After over 40 years of secrecy, the real cause of death of Soviet cosmonaut Yuri Gagarin, the first human in space, has been made public. Prominent Russian cosmonaut Aleksey Leonov reveals the truth behind the events of that tragic day.
For over 20 years Aleksey Leonov, the first man to conduct a spacewalk in 1965, has been struggling to gain permission to disclose details of what happened to the legendary Yuri Gagarin in March 1968.
Back then a State Commission established to investigate the accident (which Leonov was a part of), concluded that a crew of MiG-15UTI, Yuri Gagarin and experienced instructor Vladimir Seryogin, tried to avoid a foreign object – like geese or a hot air balloon – by carrying out a maneuver that had led to a tailspin and, finally, collision with the ground. Both pilots died in that test flight.
“That conclusion is believable to a civilian – not to a professional,” Leonov told RT. He has always had a firm stance against the secrecy surrounding Gagarin’s death, and wanted at least his family to know the truth.
“In fact, everything went down differently,” he says.
According to a declassified report, there is a human factor behind the tragic incident – an unauthorized SU-15 fighter jet was flying dangerously close to Gagarin’s aircraft.
Leonov had been in charge of parachute jump training on that day. The weather was extremely bad, with rain, wind and snow making it impossible to carry out exercises. He waited for an official confirmation that the exercises would be cancelled, but then heard a super-sonic noise followed by an explosion only a second apart from each other. That is when he knew something was up.

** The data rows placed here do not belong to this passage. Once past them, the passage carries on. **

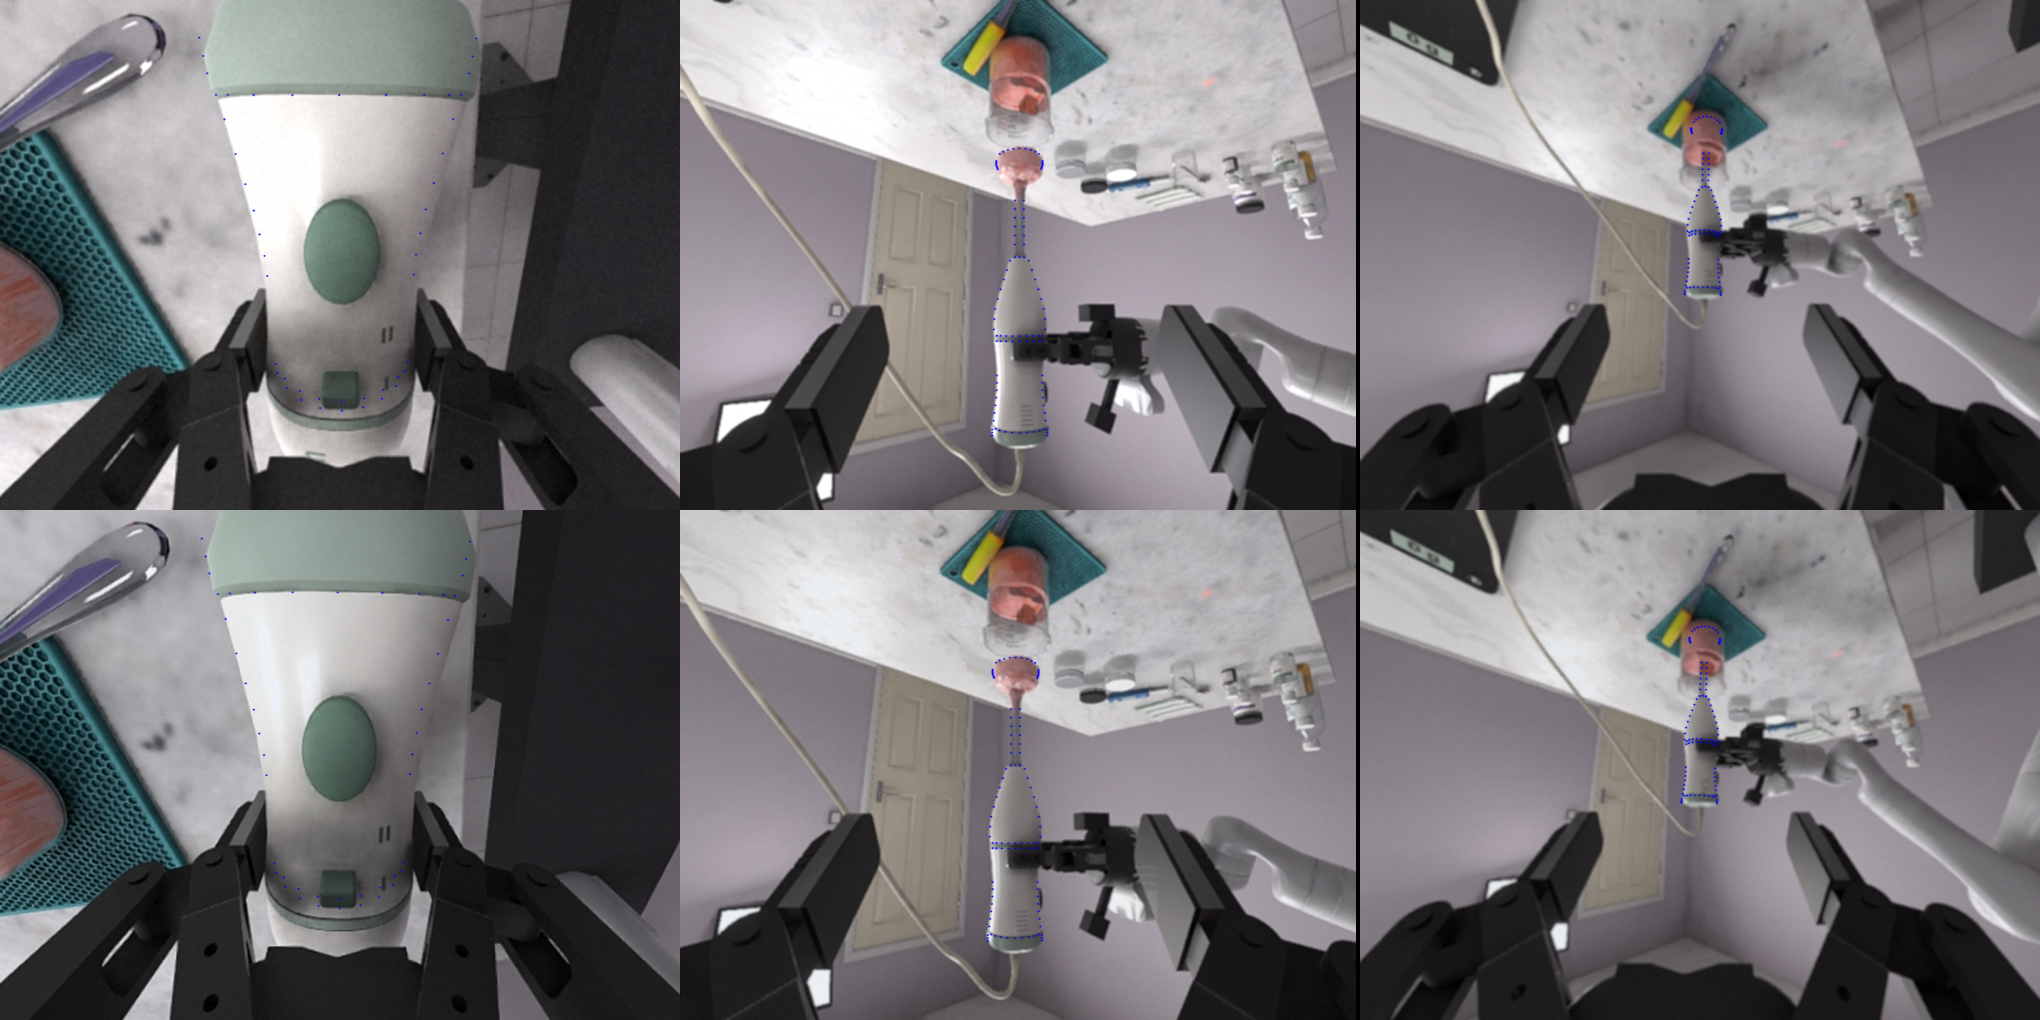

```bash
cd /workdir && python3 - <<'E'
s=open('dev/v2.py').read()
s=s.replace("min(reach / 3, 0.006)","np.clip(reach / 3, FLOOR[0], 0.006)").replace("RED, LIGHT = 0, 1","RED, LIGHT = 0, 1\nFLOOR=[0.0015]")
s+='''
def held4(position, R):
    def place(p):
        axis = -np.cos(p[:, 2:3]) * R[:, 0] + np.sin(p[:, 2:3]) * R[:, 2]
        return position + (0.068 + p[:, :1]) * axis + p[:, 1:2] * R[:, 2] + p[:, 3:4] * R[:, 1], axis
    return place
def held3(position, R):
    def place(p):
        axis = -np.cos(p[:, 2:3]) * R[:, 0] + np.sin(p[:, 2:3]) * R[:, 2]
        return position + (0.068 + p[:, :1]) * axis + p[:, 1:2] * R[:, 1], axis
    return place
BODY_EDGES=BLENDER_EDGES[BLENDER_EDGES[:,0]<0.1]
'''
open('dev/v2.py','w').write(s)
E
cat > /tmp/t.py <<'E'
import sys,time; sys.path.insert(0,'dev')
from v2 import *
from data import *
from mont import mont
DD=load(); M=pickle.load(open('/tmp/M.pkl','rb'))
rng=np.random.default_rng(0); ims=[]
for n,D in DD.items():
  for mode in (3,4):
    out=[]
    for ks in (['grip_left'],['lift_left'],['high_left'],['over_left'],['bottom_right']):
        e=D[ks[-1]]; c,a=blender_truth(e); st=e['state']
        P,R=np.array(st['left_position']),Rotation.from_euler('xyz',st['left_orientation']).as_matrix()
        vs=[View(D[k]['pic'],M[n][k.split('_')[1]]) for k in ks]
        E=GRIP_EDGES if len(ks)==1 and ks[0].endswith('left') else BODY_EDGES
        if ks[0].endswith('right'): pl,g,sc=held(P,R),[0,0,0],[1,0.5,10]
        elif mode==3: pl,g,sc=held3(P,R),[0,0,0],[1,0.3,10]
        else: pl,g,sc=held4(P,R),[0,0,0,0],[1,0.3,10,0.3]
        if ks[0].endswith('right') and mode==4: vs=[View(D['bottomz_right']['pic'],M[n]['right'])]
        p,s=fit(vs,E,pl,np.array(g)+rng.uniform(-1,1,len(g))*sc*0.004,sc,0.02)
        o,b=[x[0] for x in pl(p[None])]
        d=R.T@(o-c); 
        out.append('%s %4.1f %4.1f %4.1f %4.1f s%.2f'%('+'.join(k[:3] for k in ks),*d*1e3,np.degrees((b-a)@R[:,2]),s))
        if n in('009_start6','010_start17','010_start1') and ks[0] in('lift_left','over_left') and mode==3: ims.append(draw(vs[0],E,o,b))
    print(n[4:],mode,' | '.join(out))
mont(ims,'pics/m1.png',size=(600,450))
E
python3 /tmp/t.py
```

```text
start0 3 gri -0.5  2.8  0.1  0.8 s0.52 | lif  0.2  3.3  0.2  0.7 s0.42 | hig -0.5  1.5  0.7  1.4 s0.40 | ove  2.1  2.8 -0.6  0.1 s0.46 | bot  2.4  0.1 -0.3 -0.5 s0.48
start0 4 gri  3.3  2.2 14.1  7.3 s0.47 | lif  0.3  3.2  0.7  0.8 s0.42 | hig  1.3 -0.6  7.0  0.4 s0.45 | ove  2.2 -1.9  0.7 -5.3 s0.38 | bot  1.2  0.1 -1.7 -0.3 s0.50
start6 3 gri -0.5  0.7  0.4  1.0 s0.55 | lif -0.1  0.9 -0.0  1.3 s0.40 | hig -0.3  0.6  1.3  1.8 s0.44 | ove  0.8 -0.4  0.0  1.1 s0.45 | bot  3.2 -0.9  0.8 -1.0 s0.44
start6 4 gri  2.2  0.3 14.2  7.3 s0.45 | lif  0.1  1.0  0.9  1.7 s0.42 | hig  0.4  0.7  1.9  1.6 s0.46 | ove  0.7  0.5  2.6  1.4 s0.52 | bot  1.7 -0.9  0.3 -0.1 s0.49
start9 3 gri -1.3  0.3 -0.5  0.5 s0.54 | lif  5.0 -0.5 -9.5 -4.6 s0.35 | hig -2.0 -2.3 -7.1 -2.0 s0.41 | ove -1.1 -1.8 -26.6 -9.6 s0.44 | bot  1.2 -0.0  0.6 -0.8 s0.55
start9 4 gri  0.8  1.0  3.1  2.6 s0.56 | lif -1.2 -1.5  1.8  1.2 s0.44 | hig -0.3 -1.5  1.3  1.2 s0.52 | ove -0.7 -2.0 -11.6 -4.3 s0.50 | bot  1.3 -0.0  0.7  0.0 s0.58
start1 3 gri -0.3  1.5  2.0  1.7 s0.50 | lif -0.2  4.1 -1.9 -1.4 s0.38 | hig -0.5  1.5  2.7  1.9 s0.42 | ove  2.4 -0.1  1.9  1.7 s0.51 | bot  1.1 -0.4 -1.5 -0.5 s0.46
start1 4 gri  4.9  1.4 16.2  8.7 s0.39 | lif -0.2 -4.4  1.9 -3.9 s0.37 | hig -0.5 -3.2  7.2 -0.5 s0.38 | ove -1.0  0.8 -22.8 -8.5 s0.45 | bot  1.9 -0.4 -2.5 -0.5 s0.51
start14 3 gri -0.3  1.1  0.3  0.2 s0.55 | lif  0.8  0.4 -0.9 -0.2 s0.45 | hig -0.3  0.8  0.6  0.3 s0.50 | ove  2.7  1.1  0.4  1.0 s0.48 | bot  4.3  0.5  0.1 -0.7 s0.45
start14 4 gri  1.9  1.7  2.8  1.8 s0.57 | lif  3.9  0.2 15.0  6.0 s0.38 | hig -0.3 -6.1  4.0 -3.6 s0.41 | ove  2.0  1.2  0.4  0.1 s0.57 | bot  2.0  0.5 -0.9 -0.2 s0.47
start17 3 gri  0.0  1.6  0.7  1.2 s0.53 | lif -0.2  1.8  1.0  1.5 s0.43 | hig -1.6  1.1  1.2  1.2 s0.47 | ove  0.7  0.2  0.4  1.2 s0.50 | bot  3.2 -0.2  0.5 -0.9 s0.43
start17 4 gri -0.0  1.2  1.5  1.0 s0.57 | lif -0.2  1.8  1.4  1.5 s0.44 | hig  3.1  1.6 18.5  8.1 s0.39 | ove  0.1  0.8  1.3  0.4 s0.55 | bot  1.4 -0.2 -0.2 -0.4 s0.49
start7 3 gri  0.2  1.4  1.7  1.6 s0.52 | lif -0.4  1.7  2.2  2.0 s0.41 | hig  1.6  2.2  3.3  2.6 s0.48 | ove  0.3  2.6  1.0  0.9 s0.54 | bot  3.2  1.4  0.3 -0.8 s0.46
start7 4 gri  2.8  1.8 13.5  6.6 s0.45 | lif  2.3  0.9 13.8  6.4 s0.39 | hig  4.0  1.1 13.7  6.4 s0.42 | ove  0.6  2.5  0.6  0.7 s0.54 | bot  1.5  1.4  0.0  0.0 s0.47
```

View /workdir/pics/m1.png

“We knew that a Su-15 was scheduled to be tested that day, but it was supposed to be flying at the altitude of 10,000 meters or higher, not 450-500 meters. It was a violation of the flight procedure.”
Leonov that day talked to witnesses that pointed at the model of a Su-15 saying that it appeared out of the clouds with its tail smoking and burning.
“While afterburning the aircraft reduced its echelon at a distance of 10-15 meters in the clouds, passing close to Gagarin, turning his plane and thus sending it into a tailspin – a deep spiral, to be precise – at a speed of 750 kilometers per hour,” Leonov tells.
According to the report that Seryogin wrote in his own hand, no aerobatic maneuvers or spins were to be performed by the crew of the MiG-15 with RD-45 engine and external fuel tanks, 260 liters each. Simple turns, pitching and nosedives were conducted after which Yuri reported: “Codename 645, task completed, descending” Leonov explains.
“That was the last we heard from him. The control point recorded that he was at the altitude of 4,200 at the time. 55 seconds later the plane crashed.”
Leonov then was ordered to return to the Chkalovsky airfield, where he received the news that Gagarin’s plane was supposed to have run out of fuel 45 minutes ago. Leonov’s worst suspicions were confirmed when someone had called back reporting a crash site near the village of Novoselovo.
“We sent a team there which found the remains of the plane and the remains of Seryogin. No remains of Gagarin, except for his map case and a purse. So we first thought that he managed to eject. We sent a battalion of soldiers who combed the forest for the whole night. They shouted so that he could hear them, but all they found were remains of a balloon. It was only the next day that we found the remains of Yuri Gagarin. I identified him by a dark mole on the neck which I had spotted just three days before. A commission was set up to investigative the cause of the crash. Gherman Titov and I were invited to take part in the probe as experts.”